I roll my eyes so hard, I’m afraid they’ll end up on my plate. His smile widens behind his glass.

“Job’s yours.” Bailey’s eyes light up. “We could go bowling!”

“We could, but we won’t because it’s lame,” Penn deadpans.

“Totally lame.” She snickers, breathless.

“But I see you’re a reader.” He gestures with his chin to the stack of books piled on the coffee table in the living room. Bailey is a bookworm. She loves poetry. Another reason she is my personal 2.0 version.

“There’s an open mic place in San Diego where people read their poems. It’s pretty rad, and they serve a sick apple pie there. We could go. Your parents can come, too.”

Everyone grins as though they’re starring in a toothpaste commercial. No one realizes he failed to extend the invitation to me. I slam my water glass on the table. I am ignored. Maybe I’m like the boy who cried wolf. So snappy and short all the time that when I actually have a reason to be pissed, no one gives a damn.

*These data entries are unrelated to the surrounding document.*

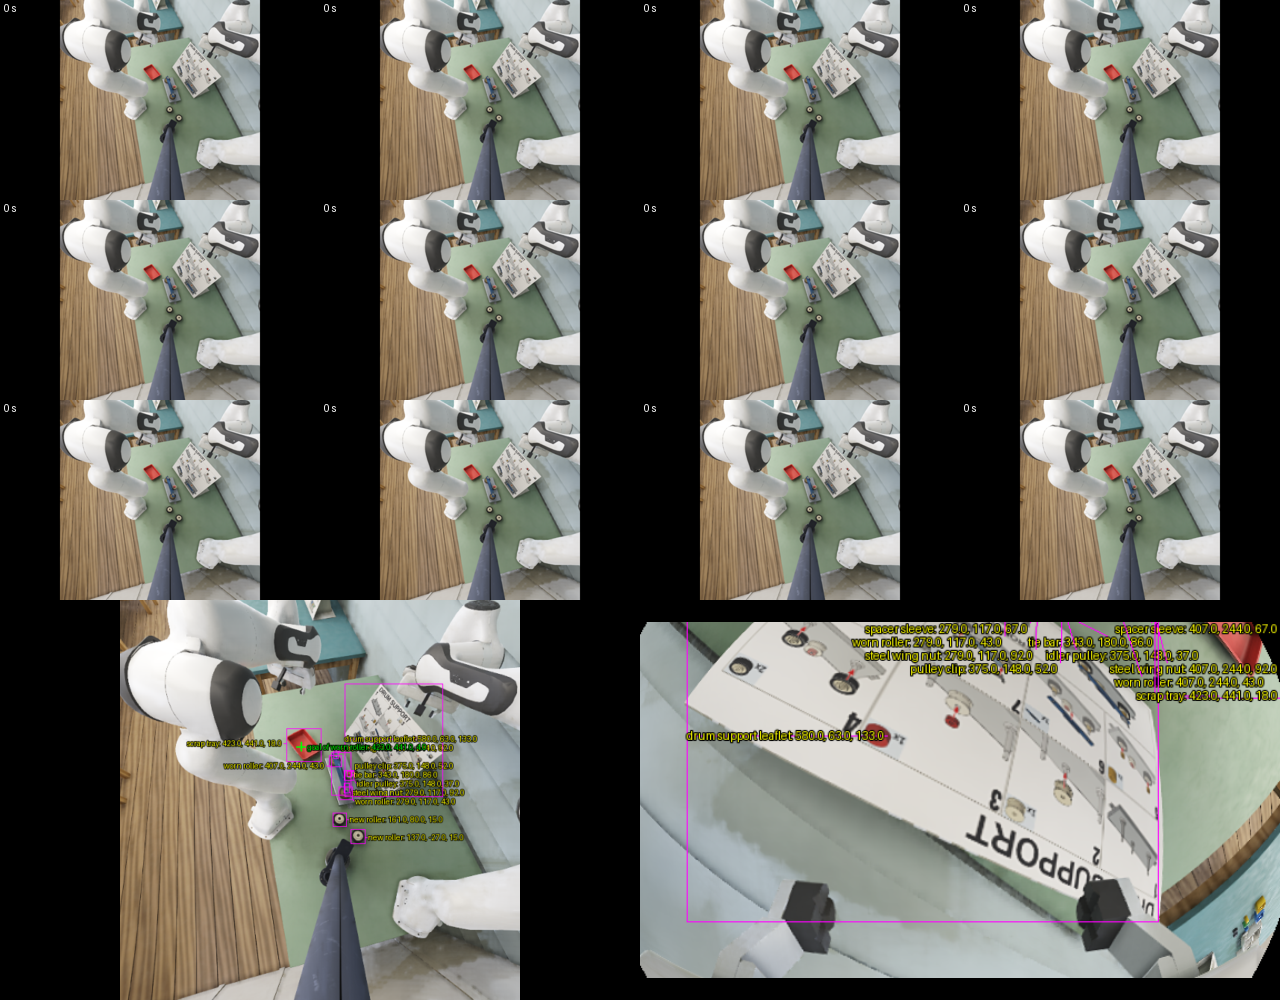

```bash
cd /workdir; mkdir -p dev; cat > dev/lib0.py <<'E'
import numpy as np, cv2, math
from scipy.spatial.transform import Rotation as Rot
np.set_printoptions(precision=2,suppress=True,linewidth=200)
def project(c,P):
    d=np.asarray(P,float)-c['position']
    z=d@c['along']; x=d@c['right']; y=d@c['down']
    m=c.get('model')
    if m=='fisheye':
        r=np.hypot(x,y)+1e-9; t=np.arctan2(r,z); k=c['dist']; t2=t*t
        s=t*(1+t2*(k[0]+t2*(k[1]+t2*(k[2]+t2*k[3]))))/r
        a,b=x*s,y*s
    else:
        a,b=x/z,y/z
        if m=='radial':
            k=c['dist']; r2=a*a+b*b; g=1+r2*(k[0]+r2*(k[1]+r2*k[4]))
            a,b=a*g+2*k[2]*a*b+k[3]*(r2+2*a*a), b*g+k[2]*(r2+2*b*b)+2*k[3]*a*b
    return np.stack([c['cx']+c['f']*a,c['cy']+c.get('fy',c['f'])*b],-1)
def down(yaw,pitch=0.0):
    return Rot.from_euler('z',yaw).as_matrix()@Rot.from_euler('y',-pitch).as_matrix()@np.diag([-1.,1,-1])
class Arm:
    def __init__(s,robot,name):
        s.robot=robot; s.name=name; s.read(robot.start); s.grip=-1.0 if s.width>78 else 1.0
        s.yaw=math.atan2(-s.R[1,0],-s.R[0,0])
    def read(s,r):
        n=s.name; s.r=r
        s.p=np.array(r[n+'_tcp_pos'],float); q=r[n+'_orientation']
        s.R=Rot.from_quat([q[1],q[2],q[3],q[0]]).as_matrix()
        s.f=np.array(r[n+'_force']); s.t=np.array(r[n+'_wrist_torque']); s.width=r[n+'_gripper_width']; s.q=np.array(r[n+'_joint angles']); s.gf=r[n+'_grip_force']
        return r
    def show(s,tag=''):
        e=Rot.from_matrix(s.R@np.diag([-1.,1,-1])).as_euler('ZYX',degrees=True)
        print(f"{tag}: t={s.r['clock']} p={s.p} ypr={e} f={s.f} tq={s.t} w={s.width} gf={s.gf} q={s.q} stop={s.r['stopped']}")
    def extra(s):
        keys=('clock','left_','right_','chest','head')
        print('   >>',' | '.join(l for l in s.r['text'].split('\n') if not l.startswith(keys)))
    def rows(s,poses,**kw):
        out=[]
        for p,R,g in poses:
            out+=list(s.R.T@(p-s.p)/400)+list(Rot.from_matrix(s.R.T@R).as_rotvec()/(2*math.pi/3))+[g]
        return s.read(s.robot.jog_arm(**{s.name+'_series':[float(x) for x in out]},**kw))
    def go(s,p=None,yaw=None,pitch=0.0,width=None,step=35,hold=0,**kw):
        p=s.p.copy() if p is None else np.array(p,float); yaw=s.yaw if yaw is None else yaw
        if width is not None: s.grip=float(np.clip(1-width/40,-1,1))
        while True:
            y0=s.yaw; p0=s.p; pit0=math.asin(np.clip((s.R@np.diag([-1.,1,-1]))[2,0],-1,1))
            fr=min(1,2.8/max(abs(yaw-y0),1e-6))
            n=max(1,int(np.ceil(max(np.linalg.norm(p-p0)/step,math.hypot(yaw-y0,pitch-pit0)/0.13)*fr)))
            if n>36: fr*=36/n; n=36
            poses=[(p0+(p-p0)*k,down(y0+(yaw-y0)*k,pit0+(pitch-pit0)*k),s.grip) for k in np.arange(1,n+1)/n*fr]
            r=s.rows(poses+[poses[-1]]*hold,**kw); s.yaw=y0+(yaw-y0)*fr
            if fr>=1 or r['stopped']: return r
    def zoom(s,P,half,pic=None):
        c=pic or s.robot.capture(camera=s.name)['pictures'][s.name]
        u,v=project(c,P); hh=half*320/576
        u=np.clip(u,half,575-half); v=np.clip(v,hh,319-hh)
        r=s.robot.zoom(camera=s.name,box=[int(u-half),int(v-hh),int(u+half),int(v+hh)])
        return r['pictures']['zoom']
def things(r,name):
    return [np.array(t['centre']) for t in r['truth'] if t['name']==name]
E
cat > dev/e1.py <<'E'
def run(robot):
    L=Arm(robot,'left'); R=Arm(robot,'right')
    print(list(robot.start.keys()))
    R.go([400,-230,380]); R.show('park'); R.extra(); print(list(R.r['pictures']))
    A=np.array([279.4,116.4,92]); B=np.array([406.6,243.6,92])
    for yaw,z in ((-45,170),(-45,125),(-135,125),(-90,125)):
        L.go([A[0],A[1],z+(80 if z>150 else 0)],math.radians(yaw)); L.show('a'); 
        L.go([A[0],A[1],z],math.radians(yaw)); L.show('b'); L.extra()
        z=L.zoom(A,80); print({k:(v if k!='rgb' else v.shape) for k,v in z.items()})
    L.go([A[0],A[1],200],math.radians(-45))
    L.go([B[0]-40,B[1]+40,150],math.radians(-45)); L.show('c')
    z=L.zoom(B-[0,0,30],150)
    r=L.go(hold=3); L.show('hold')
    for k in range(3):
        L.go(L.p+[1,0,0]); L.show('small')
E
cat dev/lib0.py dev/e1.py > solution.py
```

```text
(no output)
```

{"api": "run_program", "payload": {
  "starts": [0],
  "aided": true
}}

“This is the best,” Bailey says at the same time Mel jumps into practicalities.

“You don’t have a car, Penn. Since you’ll need to commute to San Diego every day, you’re not going to argue with me about this next thing.”

Penn shoots her a look I don’t think I’d ever be able to get away with. Part murderous, all infuriated.

“Is this the part where you’re getting me a car? Because I’m not a toy boy.”

“Already did.” Dad shrugs, popping a piece of steak into his mouth. “It’s nothing fancy, and I forgot to extend my warning about not touching my daughters to my wife, too—that toy boy remark almost cost you your nose.”

Fine. Correction: I’m not a charity case.” Penn stabs his steak so hard, the dead cow is almost groaning in pain.

“Are you sure about that?” I drone, swirling the water in my glass. “Because you look and dress like one.”

Daria,” Mel snaps.

Bailey shakes her head at me.

I hate this. I hate him. And I hate that I’m showing off my fake colors, the bitchy ones, in all their insecure glory when he’s around.

Penn pretends he didn’t hear me and steals a Brussels sprout from Bailey’s plate.

“Thank Marx.” She laughs. “I hate them. Do you know you have a hole in your shirt?”

I want to tell her that it’s intentional. Symbolic. Because he always has one, no matter when and where I see him or what he’s wearing. Instead, I count the pepper bits on my piece of chicken.

My sister and I aren’t close.

“There’s a story behind it,” he says.

“A good story?” she asks.

“I don’t have any other types of stories.”

“Let me show you your new car, son,” Dad says. Son.

I roll my eyes to keep from crying.

Marx, this is going to be a long freaking year.